Письма к П. Я. Чаадаеву (Тургенев)

Письма к П. Я. Чаадаеву
автор Николай Иванович Тургенев
Опубл.: 1825. Источник: az.lib.ru

Н. И. Тургенев к П. Я. Чаадаеву

Памятники философской мысли

П. Я. Чаадаев. Полное собрание сочинений и избранные письма. Том 2

Письма П. Я. Чаадаева и комментарии к ним. Письма разных лиц к П. Я. Чаадаеву. Архивные документы.

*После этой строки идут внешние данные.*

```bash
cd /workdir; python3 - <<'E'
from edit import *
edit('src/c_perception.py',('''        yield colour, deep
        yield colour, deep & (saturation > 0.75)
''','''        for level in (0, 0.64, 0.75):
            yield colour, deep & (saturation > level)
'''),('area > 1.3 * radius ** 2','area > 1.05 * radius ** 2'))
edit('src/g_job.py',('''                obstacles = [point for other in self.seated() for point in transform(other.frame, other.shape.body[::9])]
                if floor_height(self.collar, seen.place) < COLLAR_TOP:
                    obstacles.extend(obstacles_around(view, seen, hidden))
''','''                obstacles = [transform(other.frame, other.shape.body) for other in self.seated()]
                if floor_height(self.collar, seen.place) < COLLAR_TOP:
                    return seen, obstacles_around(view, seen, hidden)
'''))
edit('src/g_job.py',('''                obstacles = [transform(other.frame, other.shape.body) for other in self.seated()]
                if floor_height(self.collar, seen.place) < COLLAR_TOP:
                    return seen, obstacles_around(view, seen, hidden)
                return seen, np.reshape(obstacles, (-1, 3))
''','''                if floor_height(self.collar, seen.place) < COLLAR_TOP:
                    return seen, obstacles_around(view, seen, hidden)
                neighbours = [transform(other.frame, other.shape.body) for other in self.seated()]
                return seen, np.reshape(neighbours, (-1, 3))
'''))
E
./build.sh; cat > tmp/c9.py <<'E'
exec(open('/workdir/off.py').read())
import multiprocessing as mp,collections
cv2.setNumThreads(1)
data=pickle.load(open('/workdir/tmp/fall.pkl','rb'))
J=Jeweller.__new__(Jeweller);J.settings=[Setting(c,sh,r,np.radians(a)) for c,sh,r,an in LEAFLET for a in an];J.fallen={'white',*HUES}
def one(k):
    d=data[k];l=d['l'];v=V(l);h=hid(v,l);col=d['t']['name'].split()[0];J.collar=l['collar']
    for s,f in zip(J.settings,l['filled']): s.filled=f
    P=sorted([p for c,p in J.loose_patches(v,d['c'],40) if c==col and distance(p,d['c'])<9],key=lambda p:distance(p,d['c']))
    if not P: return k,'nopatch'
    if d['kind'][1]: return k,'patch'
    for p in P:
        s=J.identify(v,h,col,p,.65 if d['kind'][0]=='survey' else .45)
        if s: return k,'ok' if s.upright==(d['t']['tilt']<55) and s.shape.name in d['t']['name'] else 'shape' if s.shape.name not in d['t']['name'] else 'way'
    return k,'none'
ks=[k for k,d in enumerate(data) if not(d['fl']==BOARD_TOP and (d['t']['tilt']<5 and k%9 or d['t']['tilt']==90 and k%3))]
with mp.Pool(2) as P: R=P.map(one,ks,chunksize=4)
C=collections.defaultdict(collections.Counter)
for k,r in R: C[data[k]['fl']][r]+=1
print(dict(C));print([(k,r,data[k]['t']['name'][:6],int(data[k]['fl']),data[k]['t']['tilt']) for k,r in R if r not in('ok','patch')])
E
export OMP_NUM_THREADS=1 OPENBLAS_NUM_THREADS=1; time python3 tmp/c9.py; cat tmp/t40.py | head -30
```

Именной указатель к 1 и 2 томам.

М., «Наука», 1991

Новые переводы с французского Д. И. Шаховского, Л. З. Каменской, В. В. Сапова

Составление и комментарии С. Г. Блинова, Л. З. Каменской, З. А. Каменского, М. П. Лепехина, В. В. Сапова, М. И. Чемерисской

Ответственный редактор доктор философских наук З. А. Каменский

27 марта 1820.

Подумав о вчерашнем нашем разговоре и о прочтенном из Гено эдикте касательно освобождения крестьян, мне кажется, что сей акт может служить одним из убедительных доводов в пользу нашу и доброго дела. Вы сделали при сем два замечания, весьма важные справедливостию и основательности") своею.

1-е. Что во Франции король, освобождая крестьян и поставляя подражание сему примеру в обязанность дворянству, сделал гораздо более, нежели бы сколько сделало наше правительство, возвратив свободу помещичьим крестьянам; и сие потому, что во Франции крестьяне были закрепощены или порабощены дворянством, у нас же самим правительством. Таким образом французское правительство уничтожало сделанное сильным дворянством; у нас же правительство просвещенное и справедливое уничтожило бы постановление правительства же, и притом правительства слабого и даже незаконного. Какая разница! Какая истина! Если бы правительство в каком-либо случае имело полное право отменять сделанное прежним правительством, то, конечно, право сие нигде не может быть употреблено с такою пользою и справедливостию, как при уничтожении ненавистного узаконения Шуйского, оковавшего несколько миллионов людей с их потомством цепями самого несправедливого и бесполезного рабства.

2-е. Что эдикт Лудовика Толстого не произвел тех беспорядков, той суматохи, тех беспокойств, которых опасаются у нас невежды и эгоисты; между тем во Франции скорее можно было бы ожидать и сих беспокойств и сих беспорядков, нежели у нас, <…> потому, что дворянство французское пользовалось в то время, в отношении к правительству, большею важностию, нежели наше когда-либо.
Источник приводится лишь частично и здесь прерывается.